Изменить размер шрифта - +
От него и произошли все беды.
    Мы прошли большую часть улицы, когда перед нами возникли древняя крепостная стена и ворота, известные как Пуэрта-де-Монсеррате. Я не собиралась входить в них, поскольку не сомневалась, что К. ждет меня где-то внутри кольца крепостных стен, окружавших город. Поэтому я подвела Каликсто к скамье под пальмой, на которой ни один лист не колебался от ветра, и там, в неподвижной тени, не спасавшей от зноя, начала свой рассказ:
    — Есть на свете…
    Но тут я остановилась, ибо, заглянув юноше в глаза, осознала порочность того, что намеревалась сказать, прежде чем смогла докончить начатую фразу. Мои слова представляли собой лишь преамбулу к еще большему лицемерию, еще большему притворству, еще большей лжи. Поймите, вся моя жизнь представляла собой сплошную вереницу лжи. И даже когда я узнала правду о себе самой, когда я узнала, кто я на самом деле — мужчина, женщина, ведьма, — я все равно никому ни разу ничего не рассказывала. Во всяком случае, ни одному смертному. Неужто я так устала от лжи и связанной с ней оторванности от людей, что Каликсто станет первым, кому я наконец расскажу все, до конца? Здесь и сейчас, в Гаване?
    Похоже, дело обстояло именно так. Я решилась поведать всю правду о себе, рассказать все мои тайны, а дальше будь что будет. Поэтому я сама удивилась, когда произнесла:
    — Иди же, иди! Сообщи родным, что ты вернулся.
    — Но я же тебе говорил, у меня теперь нет семьи и нет никого, кому мне хотелось бы сказать или…
    — Иди, пожалуйста, — прервала его я, и мои слова имели очень простой смысл: я приказывала ему уходить прочь, завершая приказ мольбою. И тут же, вновь удивляя саму себя, добавила: — Давай встретимся…
    Где встретимся? Когда? Я не могла ни солгать ему, ни навсегда с ним распрощаться. Во всяком случае, в тот момент.
    — Здесь где-то есть собор.
    — Si,[35] — ответил Каликсто.
    — Встретимся там. Завтра.
    — Но почему? Почему велишь уходить, когда мне совсем некуда и не к кому пойти?
    — Иди! Пожалуйста.
    Теперь я разозлилась; разумеется, не на Каликсто — он не сделал ничего дурного. Сердилась я на себя.
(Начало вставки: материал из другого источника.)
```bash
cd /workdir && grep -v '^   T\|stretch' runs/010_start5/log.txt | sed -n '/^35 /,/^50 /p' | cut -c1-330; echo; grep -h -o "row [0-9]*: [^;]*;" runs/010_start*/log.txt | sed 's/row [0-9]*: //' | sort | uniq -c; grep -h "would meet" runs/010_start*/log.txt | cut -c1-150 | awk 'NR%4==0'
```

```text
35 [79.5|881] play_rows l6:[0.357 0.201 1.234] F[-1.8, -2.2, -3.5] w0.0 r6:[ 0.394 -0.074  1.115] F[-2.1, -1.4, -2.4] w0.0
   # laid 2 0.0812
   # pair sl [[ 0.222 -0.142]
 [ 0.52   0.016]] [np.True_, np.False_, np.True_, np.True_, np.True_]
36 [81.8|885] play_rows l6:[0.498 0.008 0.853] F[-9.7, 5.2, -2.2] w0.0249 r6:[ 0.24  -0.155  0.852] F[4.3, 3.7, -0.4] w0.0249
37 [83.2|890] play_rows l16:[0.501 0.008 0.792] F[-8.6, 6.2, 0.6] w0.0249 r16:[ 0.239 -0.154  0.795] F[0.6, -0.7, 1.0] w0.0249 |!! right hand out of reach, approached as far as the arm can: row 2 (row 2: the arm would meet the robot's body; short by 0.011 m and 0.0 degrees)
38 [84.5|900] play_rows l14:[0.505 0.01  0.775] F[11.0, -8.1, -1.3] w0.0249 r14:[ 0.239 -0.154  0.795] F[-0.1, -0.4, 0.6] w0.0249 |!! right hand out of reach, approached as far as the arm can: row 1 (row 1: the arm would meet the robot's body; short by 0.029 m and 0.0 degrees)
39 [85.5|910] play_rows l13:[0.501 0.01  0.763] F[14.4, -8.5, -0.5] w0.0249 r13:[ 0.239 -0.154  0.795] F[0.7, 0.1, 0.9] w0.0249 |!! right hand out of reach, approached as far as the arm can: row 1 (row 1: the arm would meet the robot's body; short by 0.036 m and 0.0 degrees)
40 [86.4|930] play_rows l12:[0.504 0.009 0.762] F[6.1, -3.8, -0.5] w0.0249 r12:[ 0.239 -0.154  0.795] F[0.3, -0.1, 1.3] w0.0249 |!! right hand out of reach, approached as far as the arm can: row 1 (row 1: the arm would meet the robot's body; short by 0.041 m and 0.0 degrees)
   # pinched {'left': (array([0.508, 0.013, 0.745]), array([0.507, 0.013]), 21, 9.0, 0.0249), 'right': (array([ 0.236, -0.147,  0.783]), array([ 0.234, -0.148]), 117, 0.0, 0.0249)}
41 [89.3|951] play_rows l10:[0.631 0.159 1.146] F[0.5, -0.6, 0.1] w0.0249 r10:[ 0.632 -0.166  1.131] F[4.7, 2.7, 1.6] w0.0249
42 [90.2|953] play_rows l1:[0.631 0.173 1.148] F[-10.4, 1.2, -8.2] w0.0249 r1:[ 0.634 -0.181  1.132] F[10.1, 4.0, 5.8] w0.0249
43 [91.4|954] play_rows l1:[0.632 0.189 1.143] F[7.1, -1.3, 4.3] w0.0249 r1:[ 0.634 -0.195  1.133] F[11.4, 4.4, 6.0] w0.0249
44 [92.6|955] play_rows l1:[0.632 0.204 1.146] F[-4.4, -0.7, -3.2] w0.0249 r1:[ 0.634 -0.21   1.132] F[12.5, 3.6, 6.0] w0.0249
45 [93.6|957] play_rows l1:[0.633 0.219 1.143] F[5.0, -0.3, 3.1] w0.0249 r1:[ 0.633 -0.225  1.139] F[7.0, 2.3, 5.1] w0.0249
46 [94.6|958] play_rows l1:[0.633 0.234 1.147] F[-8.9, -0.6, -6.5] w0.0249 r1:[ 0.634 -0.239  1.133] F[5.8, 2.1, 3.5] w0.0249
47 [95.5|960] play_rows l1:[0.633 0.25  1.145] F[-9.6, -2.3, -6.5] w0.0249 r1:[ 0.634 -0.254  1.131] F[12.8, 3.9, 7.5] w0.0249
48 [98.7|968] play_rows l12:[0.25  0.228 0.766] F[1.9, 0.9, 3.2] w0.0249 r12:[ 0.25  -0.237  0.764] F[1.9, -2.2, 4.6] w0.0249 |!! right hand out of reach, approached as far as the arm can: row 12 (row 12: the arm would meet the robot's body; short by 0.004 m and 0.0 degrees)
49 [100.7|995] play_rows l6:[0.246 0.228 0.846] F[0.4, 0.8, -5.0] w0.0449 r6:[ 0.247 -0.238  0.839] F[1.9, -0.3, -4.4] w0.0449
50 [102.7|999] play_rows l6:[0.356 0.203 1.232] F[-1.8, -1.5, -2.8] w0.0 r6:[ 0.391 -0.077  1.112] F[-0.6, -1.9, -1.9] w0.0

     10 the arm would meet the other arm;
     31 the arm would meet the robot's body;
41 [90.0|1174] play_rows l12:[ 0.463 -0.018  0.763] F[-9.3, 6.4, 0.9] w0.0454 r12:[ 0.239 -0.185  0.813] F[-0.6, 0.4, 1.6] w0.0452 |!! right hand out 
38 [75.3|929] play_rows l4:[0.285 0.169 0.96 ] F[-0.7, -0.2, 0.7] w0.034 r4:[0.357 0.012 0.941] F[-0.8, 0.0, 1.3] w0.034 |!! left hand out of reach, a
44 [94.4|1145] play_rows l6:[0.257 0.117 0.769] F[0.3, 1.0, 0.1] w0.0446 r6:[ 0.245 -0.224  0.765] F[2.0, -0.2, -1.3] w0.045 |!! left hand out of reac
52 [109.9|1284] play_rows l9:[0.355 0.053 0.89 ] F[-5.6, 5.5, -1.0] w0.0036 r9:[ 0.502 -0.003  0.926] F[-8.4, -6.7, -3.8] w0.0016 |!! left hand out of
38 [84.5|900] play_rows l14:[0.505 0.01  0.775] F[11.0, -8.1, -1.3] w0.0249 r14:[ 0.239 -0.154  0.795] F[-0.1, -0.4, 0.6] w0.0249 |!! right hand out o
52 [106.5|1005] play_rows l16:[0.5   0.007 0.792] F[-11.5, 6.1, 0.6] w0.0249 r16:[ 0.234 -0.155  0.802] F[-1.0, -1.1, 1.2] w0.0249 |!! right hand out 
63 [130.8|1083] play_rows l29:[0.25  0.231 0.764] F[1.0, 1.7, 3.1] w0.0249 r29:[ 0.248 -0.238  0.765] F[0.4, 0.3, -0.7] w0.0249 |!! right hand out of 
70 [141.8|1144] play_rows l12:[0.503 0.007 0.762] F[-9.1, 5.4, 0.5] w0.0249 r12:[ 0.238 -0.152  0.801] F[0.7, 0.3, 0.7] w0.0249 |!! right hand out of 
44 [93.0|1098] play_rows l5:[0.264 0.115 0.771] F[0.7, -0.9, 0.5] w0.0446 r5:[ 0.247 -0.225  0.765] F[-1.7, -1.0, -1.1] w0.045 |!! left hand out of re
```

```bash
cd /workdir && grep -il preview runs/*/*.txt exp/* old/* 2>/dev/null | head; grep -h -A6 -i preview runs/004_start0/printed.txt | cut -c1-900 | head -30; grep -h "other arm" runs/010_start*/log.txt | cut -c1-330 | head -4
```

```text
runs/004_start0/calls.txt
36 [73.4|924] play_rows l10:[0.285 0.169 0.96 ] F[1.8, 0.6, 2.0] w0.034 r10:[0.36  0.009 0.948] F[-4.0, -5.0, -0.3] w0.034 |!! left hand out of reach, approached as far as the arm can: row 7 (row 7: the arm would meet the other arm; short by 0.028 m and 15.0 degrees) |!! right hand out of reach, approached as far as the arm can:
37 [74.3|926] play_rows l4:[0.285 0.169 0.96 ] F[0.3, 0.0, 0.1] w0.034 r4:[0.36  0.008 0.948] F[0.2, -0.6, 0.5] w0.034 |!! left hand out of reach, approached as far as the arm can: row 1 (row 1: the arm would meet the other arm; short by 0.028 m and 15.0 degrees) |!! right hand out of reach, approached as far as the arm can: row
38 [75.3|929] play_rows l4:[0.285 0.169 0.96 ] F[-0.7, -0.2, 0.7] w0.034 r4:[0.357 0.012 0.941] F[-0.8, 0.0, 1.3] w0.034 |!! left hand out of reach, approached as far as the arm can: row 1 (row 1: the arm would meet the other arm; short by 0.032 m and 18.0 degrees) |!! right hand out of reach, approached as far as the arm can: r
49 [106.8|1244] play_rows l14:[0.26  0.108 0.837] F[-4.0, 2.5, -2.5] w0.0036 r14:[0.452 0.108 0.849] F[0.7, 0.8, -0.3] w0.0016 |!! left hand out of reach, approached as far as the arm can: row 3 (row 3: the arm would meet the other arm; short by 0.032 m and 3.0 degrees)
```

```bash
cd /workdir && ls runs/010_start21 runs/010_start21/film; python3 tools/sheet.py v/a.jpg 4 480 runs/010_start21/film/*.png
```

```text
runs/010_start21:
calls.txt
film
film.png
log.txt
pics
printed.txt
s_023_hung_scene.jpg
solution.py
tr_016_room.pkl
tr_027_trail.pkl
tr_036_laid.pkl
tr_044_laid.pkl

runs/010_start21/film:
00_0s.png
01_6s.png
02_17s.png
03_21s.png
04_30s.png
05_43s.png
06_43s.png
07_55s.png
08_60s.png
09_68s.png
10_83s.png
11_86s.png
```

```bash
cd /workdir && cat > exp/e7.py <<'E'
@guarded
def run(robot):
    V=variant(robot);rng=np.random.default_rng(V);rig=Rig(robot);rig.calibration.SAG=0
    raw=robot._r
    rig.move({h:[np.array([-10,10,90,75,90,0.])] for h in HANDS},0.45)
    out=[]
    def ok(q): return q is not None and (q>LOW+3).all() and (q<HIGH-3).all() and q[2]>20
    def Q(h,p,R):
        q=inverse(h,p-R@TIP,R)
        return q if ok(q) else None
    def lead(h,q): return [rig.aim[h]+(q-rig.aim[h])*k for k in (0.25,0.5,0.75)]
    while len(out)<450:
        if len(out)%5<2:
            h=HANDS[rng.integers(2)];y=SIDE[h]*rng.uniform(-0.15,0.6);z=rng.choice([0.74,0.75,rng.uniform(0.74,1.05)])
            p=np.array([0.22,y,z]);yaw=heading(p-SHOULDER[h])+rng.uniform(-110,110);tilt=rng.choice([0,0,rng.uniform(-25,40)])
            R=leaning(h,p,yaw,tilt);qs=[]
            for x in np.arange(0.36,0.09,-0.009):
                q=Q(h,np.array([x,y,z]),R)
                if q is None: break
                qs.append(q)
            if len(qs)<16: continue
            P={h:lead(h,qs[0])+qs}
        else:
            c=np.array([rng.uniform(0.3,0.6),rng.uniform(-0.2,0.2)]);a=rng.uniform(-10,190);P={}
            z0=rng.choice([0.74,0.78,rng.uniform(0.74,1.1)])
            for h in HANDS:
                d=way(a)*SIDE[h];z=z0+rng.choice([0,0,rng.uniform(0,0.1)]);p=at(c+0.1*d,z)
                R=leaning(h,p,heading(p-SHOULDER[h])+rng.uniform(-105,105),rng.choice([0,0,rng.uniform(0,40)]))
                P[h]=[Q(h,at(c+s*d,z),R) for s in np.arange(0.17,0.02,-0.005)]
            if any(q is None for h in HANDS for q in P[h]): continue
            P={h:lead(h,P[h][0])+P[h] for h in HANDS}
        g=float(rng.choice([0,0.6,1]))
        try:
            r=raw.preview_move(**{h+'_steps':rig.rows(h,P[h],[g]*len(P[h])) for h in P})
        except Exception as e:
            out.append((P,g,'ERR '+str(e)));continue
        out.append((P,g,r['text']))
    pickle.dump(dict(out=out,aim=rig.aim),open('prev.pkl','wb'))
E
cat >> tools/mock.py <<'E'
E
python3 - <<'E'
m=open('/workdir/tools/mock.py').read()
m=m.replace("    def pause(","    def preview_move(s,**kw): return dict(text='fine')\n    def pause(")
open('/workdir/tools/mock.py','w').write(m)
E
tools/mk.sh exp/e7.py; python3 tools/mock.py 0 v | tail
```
Едва приблизилась к тому, чтобы избавиться от тайн, от моей правды, едва подкралась к ним, как вор, — и тут же постыдно бежала, объятая страхом. Впрочем, так со мной всегда и случалось.
    — А сейчас уходи, Каликсто, прошу тебя. Приходи завтра в собор, в этот самый час.
    Неужели я думала, что на следующий день будет легче раскрыть секреты? Не могу сказать наверняка. Помню только радость по поводу того, что синие очки скрывают мои глаза: хорошо, что Каликсто не увидел моих слез.
    — А где ты… — начал он, обводя рукою широкий круг, куда мог бы поместиться весь город.
    Мне тоже хотелось бы знать, куда я пойду. Где мне найти ночлег? Стану ли я искать Себастьяну и К.? Или мне вообще лучше держать свои тайны при себе?
    Каликсто наконец пошел прочь. Судя по тому, как он оглядывался (он сделал это раза два), сутулился и опускал голову, не трудно было догадаться: он думает, что я исчезну. Его можно было понять: в таком городе, как Гавана, легко может исчезнуть любой, а не только ведьма. (Есть сестры, всю жизнь прожившие в параллельных «теневых городах», очень похожих на настоящие Эдинбург, Амстердам, Новый Орлеан, и никогда не показывавшиеся перед посторонними.) Когда я увидела, как Кэл пересек Калье-Монсеррате, а затем пропал из виду, растворившись в глубине квартала Экстрамурос, мне самой захотелось исчезнуть.